Londoners Reni Eddo-Lodge and Emma Watson are collaborating with author Rebecca Solnit and geographer Joshua Jelly-Schapiro to reimagine London’s classic Tube map. The new public history project ‘City of London Women’ will redraw the classic London Underground map by naming each stop after a woman, non-binary person or a group.

The project is inspired by Solnit and Jelly-Schapiro’s acclaimed book Nonstop Metropolis, in which they reworked the New York City subway map to celebrate women who had made their mark on the city. The map then became an iconic poster and sparked numerous conversations about public space, history, gender, feminism, and memory. In 2019, the independent publisher Haymarket Books released a new version of the map with a revised list of station stops.
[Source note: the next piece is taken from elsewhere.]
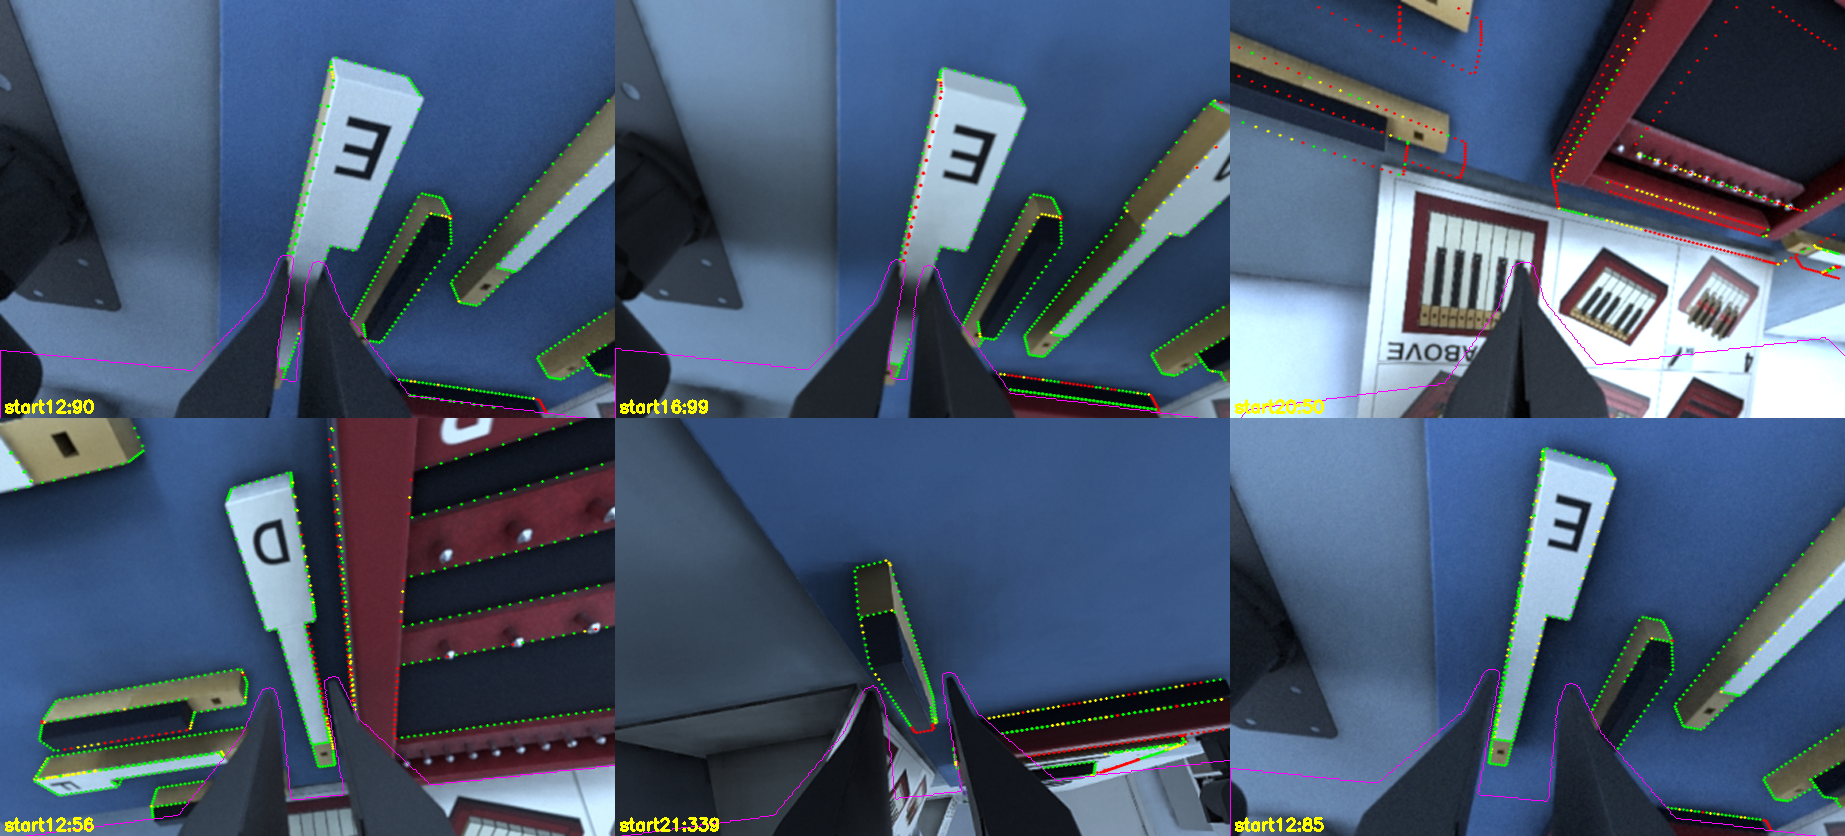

Writing about the second edition of the map, Solnit said:

‘How does it impact our imaginations that so many places in so many cities are named after men and so few after women? What kind of landscape do we move through when streets and parks and statues and bridges are gendered … and it’s usually one gender, and not another? What kind of silence arises in places that so seldom speak of and to women? This map was made to sing the praises of the extraordinary women who have, since the beginning, been shapers and heroes of this city that has always been, secretly, a City of Women. And why not the subway? This is a history still emerging from underground, a reminder that it’s all connected, and that we get around.’

Now Solnit and Schapiro are partnering with London residents award-winning writer Reni Eddo-Lodge (author of Why I’m No Longer Talking to White People about Race) and actor and activist Emma Watson to create the City of Women London, using Transport for London’s iconic Tube map.

This offering is inspired by all the women and non-binary people who have shaped London's history, as well as other projects that have already done much to re-imagine the city from a similar perspective. The contributors would particularly like to acknowledge previous reworkings of the London Underground map, such as We Apologise for the Delay to Your Journey by Thick/er Black Lines, the Literary Tube Map by In the Book, and other similar projects. The City of Women map hopes to further contribute to the way London is imagined, navigated, and lived.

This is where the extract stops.